Wir, unsere Gruppe 6 Frauen und 2 Männer inklusive Martin, treffen Samstagabend im Bustaxi zusammen. Ich fühlte mich gleich wohl, obwohl ich niemanden kannte. Es herrschte eine angenehme Atmosphäre innerhalb der Gruppe. Ein reger Austausch fand statt. "Wo kommst du denn her?", und " Was machst du so?" - " Wie kamst du auf diese Reise?", das war die inoffizielle Vorstellungsrunde, soweit man/frau das in einem Bustaxi kann.

Spätabends wurden wir immer zu zweit in einem B&B ausgeladen. "Wir treffen uns dann morgen bei den Quellen.", meinte Martin.

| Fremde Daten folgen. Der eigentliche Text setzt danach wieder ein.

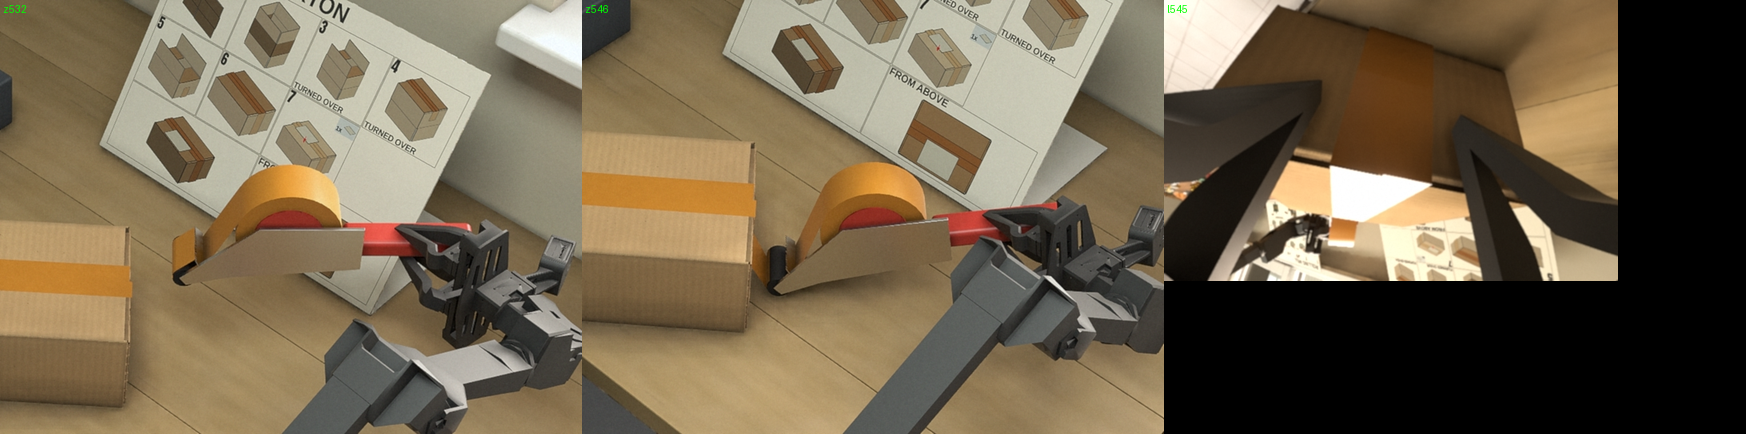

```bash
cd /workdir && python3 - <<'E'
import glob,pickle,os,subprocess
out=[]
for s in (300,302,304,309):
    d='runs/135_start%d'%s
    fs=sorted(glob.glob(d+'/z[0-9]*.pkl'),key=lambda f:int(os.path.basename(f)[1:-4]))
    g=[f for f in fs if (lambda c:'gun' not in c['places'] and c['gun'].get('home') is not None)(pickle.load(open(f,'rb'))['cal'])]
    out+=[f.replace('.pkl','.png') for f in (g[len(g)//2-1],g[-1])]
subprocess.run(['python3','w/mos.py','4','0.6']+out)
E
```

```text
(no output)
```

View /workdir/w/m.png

O.k. Ich habe ja deine Handynummer, habe ich mir gedacht falls wir ihn nicht mehr finden.
Ich durfte auf einer Ley-Linie schlafen, welche laut Vermieterin, direkt vom Tor-Berg durch mein Zimmer, bessergesagt durch mein Bett lief. Wann komme ich schon mal in die Erfahrungsmöglichkeit auf einer Ley-Linie zu schlafen? Das Einschlafen war anfangs nicht so leicht, denn Ley-Linien sind wie Meridiane im Körper oder wie Elektrokabel - es läuft sehr viel Information dadurch. Als ich die Augen schloss kam ich mir vor wie auf einer Datenautobahn, konnte aber kein genaues Bild oder Sätze verstehen. Also habe ich das alles einfach durch mich durch gleiten oder fließen lassen. Irgendwann bin ich wohl eingeschlafen.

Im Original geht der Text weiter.